A prosthesis can be used in the following cases:

  • Palate and maxilla prosthesis: For tumors of the sinuses, maxilla and/or hard palate, you will likely undergo a maxillectomy. Following this surgery, rehabilitation is required either by reconstruction with tissue replacement or with a prosthetic obturator. If an obturator is decided to be the best option, you will see a prosthodontist prior to surgery to have an impression made of your palate. A temporary obturator secured to the remaining hard palate or remaining teeth will be placed immediately following the tumor removal. Then a series of obturators will be specially designed for you as the wound contracts and changes over time. A maxillary prosthesis is typically a tissue-borne prosthesis. It must be removed and cleaned quite frequently.

A hard palate augmentation prosthesis might also be used in cases of partial or total glossectomy when removal of part of your tongue makes it difficult to move food products back into your throat. By augmenting the roof of the mouth, the remaining or reconstructed tongue can make contact and make it easier to move food back into your throat.

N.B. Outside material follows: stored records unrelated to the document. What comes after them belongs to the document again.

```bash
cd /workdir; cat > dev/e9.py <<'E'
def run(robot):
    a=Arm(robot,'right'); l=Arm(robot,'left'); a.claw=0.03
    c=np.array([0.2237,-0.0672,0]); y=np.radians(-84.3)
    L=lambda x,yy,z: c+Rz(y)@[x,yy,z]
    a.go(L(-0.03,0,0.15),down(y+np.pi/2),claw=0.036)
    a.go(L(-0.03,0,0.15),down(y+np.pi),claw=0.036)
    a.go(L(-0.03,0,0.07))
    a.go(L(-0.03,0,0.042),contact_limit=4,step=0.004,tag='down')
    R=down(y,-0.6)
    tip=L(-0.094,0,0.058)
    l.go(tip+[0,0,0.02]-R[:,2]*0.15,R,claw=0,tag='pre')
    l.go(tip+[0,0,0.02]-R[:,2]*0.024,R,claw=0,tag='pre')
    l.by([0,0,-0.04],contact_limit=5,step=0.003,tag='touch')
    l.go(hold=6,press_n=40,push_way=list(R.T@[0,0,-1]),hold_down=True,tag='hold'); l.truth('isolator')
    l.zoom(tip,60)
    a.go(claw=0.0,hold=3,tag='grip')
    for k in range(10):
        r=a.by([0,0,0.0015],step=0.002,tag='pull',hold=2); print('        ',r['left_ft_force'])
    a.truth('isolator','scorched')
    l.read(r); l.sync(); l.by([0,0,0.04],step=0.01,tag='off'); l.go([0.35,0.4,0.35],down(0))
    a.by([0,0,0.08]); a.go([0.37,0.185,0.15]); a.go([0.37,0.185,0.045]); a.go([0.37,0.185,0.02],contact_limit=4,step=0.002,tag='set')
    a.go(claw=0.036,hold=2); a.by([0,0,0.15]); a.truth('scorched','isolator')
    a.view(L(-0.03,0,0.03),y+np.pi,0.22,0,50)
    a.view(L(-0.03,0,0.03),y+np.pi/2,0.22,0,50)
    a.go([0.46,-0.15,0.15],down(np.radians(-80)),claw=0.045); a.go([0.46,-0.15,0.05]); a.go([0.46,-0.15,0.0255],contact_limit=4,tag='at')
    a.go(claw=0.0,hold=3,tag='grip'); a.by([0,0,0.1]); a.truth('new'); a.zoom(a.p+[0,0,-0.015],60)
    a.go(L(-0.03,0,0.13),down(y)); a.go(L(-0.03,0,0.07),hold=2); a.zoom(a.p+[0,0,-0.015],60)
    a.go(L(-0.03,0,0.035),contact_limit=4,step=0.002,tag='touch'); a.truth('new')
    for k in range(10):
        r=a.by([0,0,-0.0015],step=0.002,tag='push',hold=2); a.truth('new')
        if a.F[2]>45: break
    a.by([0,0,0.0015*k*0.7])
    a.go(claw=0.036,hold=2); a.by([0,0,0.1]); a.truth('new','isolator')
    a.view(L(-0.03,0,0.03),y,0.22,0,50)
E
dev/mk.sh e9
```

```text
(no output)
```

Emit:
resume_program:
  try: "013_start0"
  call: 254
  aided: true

  • Auricular prosthesis: An artificial ear can be created to look just like the ear on the normal side. This is best done by way of an implant-borne prosthesis, in which implants are drilled into the temporal bone. Once the implants are integrated, the prosthesis can be clicked on and off as needed to keep it clean. Medical-grade glue can be used instead of implants to keep the prosthesis in place.
  • Nasal prosthesis: An artificial nose can be created to look just like your original nose if all or part of it is removed for the treatment of cancer. Adhesives are generally used to keep the prosthesis in place, but implants can be applied to the floor of the nose or frontal bone in certain cases.
  • Orbital prosthesis: If your cancer surgery requires removal of an eye, an orbital prosthesis is an option to give the appearance of an eye. In this case, a flap or skin graft will typically be used to fill most of the space in the eye socket, and a temporary orbital spacer will be placed to preserve a pocket for a prosthesis to be placed at a later date. This is usually a tissue-borne prosthesis, but implants can be drilled into facial (frontal) bones to help secure the prosthesis.
  • Dental rehabilitation: When the upper jaw (maxilla) or lower jaw (mandible) is removed along with teeth, you might consider dental rehabilitation. This is the placement of prosthetic teeth to improve your quality of life by helping you eat normally. It will improve your appearance after undergoing a major ablative surgery.

Tissue-borne prostheses for dental rehabilitation are known to be difficult to keep in place because of the forces of chewing, constant motion and moist environments. Therefore, implant-borne prostheses are the favored method to restore teeth after resection of the upper or lower jawbones for cancer. Because an implant must be placed into healthy bone and integrated into the bone itself over a period of months, dental rehabilitation is best accomplished in conjunction with a bone-containing free flap.

For example, after removal of part of the mandible along with the teeth, you might undergo a fibula bone free flap to restore continuity of the lower jawbone and provide a place to insert implants for a dental prosthesis. The timing of implant placement and denture placement will depend on the timing of radiation. Your surgeon will not place implants immediately before or after radiation because the chance of the implant taking—integrating into the bone—is much less due to the effects of radiation. However, if implants are placed at the time of reconstructive surgery or soon thereafter, this allows healing of the implant for several weeks before the onset of radiation.